Как выяснилось, под руку попала бутылка старого доброго «Арбатского», 0,7 литра, несколько ящиков которого прихватил на корабль запасливый Агуреев.
Привет с Родины лишил бедного Кефира всяких проявлений половой активности. Я сначала даже испугалась, но тут же успокоилась: он явно дышал, только испуганно следил за моими руками.
– Не бойся, больше не трону, – пообещала я поверженному бойфренду, быстро повторяя свои недавние действия, правда – в обратной последовательности: купальник, платье, туфли. – Извини, если что не так.
– Ты просто дура чокнутая, – на прощание сказал он, одной рукой открывая дверь, а другой – потирая быстро наливавшуюся шишку, выпирающую из-под короткой прически. – Просто психопатка!
– Есть немного, – согласилась я. Кефира было слегка жаль, но еще больше бы было жаль, если бы бутылка стояла дальше и я не смогла бы до нее дотянуться.
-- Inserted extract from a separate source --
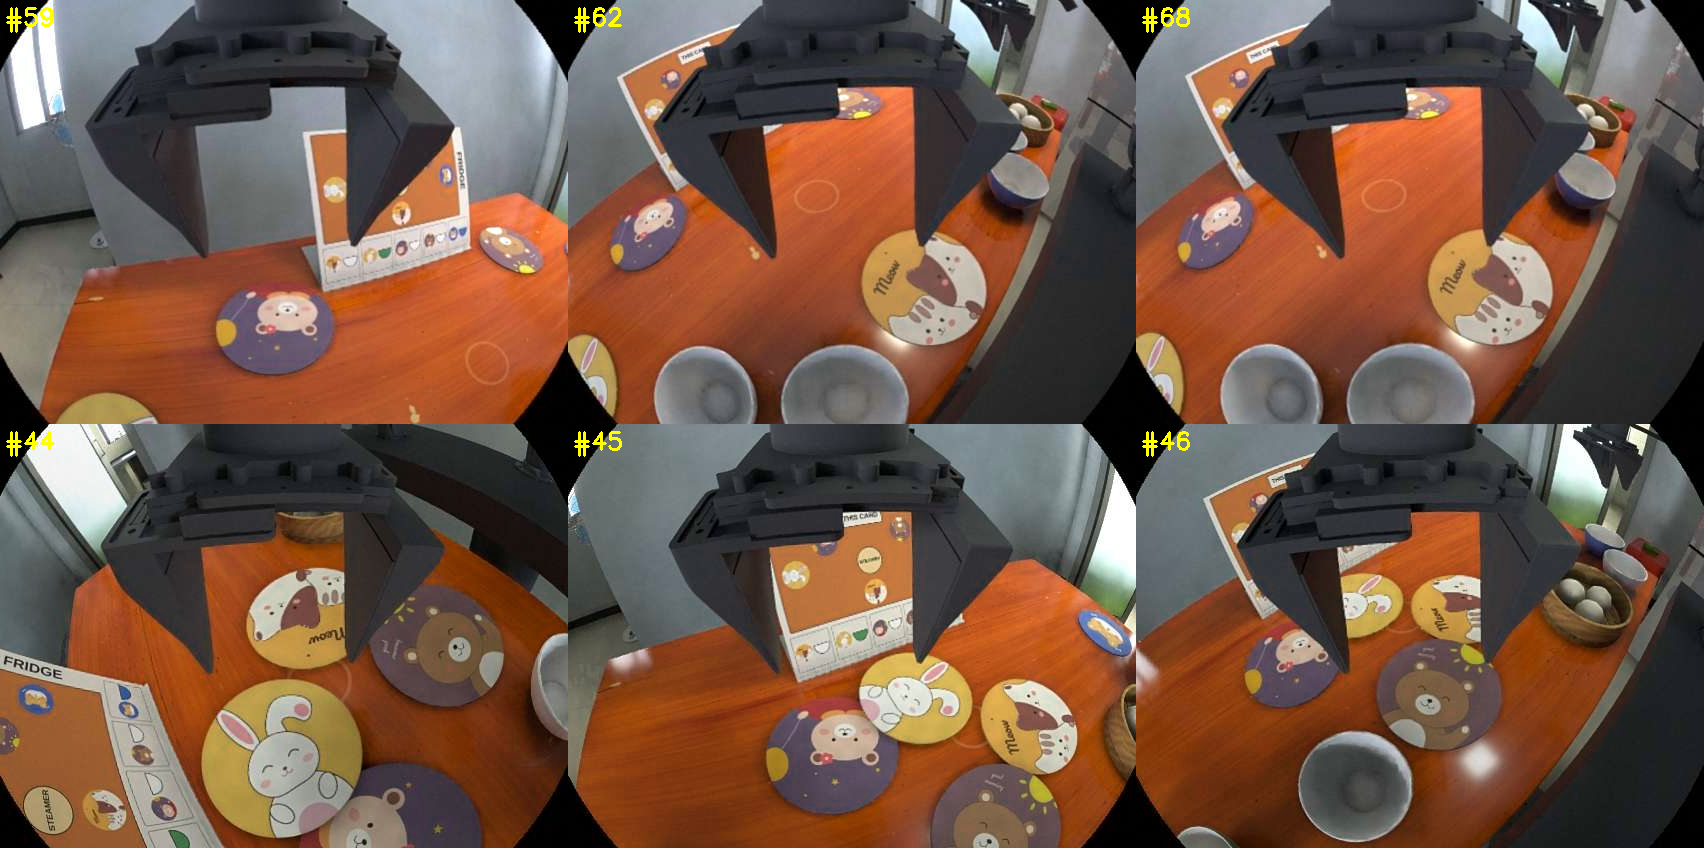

Поразмыслив в спокойной обстановке, я пришла к выводу, что этим нужно заниматься только по большой любви. Либо только за большие деньги. (Шутка.)
Кроме неудавшейся попытки стать женщиной, за это время еще кое-что произошло. Например, вчера вечером – ночью даже, – когда мы вышли из Стокгольма и по пути к открытому морю проходили фиорды, я наблюдала прилет валькирий.
Мы были с Ефимом Аркадьевичем на нашем любимом месте, на технической палубе, в висящей на киль-блоках – это слово мне умный Береславский сказал – большой шлюпке, даже скорее катере, откуда прекрасно было наблюдать за фонтанами брызг, поднимаемых носом нашего корабля. Вообще-то туда пассажирам нельзя, но Береславский уже перезнакомился со всей командой, и ему можно везде. А значит – и мне тоже.
Держась руками за теплые деревяшки – уже начало покачивать, – мы следили за догонявшим нас лоцманским катерком. Веселый такой катерок: в свете нашего прожектора он сверкал, как пасхальное яичко – чистенький, желтенький, с округлыми обводами, окаймленными толстой черной резиной, сберегающей его бока при бесконечных швартовках.
С Береславским у нас никаких романов нет, просто с ним интересно. И кроме того, этим вечером я выполняла роль его «крыши», прикрывая утомленного мужичка от сексуально агрессивной официантки. Она дважды показывалась на горизонте, и тогда я обнимала Ефима Аркадьевича за пухлые плечи.
Взамен он рассказывал рекламные байки про взаимоотношения с клиентами. В частности, как снимал для нас – для «Четверки» – слайды с вином: мы немного и этим занимаемся.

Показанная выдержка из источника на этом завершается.